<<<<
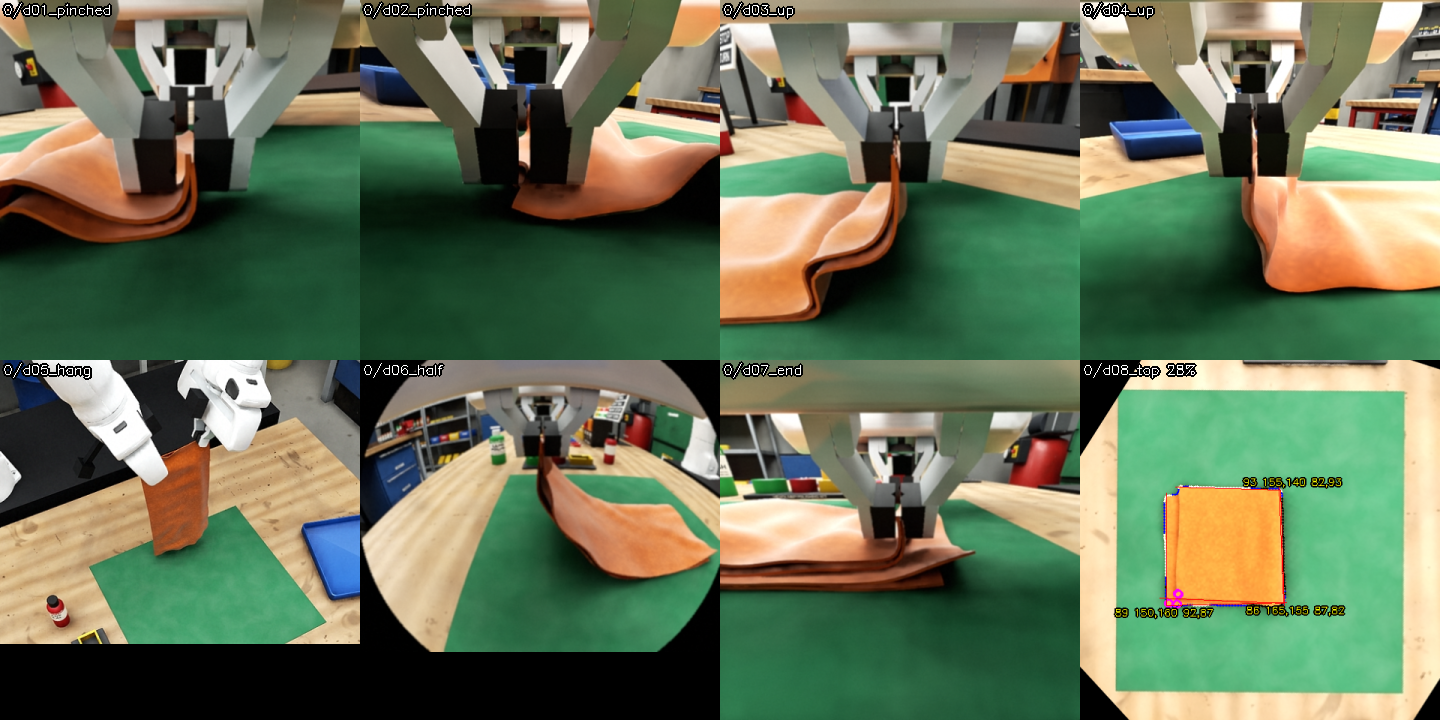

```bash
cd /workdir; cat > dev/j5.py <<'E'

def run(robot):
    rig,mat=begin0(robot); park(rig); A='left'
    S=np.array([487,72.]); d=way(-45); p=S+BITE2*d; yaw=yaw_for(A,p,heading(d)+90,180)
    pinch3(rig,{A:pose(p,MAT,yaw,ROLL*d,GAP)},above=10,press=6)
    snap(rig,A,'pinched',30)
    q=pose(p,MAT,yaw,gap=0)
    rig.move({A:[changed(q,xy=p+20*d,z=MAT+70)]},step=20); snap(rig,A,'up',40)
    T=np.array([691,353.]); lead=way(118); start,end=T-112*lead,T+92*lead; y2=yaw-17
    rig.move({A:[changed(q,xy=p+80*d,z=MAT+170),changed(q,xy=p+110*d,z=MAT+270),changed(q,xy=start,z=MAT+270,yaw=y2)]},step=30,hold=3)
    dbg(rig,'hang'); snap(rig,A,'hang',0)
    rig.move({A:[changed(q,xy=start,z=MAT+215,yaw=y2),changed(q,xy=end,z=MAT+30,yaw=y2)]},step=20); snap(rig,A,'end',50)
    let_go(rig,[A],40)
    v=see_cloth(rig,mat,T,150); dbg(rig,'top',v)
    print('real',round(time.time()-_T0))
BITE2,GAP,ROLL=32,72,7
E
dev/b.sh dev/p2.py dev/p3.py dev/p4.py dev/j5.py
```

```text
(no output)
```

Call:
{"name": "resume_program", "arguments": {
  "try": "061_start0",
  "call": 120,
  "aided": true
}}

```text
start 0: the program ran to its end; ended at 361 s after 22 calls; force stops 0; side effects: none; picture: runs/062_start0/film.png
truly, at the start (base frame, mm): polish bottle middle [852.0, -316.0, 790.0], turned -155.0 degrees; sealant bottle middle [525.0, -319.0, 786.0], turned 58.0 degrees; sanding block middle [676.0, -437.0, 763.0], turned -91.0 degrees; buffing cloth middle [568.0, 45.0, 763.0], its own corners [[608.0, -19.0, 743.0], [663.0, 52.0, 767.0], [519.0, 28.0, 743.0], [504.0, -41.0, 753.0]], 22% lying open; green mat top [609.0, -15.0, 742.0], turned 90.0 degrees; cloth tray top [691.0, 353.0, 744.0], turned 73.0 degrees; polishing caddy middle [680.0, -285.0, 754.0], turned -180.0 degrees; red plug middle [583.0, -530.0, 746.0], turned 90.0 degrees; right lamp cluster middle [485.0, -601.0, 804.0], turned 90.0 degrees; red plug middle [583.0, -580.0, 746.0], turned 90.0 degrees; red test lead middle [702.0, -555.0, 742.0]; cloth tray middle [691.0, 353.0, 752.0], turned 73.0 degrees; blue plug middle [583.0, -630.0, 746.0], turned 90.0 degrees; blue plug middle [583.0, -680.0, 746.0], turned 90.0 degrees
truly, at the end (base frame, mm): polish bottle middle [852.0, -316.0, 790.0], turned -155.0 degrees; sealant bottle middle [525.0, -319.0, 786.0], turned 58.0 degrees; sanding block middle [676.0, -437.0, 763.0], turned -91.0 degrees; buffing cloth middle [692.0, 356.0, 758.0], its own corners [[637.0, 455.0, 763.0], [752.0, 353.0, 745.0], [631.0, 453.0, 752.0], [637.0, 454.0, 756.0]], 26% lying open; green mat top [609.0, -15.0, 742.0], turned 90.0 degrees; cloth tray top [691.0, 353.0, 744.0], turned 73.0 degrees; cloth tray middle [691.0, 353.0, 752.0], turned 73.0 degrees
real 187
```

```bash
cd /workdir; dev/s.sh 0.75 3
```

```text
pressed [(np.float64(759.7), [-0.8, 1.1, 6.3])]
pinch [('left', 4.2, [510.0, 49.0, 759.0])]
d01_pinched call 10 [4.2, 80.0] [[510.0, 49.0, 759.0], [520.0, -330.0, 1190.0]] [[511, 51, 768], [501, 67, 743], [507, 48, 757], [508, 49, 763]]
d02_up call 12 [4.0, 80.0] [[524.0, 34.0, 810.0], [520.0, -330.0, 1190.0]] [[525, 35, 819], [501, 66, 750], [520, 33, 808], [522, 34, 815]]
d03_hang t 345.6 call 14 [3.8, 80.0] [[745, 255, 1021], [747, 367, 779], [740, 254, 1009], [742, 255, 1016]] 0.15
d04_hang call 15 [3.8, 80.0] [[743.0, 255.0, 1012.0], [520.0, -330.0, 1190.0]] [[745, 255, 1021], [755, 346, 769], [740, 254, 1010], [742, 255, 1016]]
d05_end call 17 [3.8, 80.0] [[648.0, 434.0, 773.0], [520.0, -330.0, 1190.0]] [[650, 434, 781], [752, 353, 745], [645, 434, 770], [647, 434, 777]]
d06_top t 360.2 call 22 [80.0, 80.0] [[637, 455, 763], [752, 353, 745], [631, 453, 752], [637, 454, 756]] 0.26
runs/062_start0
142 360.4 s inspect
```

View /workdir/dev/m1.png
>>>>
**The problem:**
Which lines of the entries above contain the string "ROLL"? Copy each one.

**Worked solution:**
    pinch3(rig,{A:pose(p,MAT,yaw,ROLL*d,GAP)},above=10,press=6)
BITE2,GAP,ROLL=32,72,7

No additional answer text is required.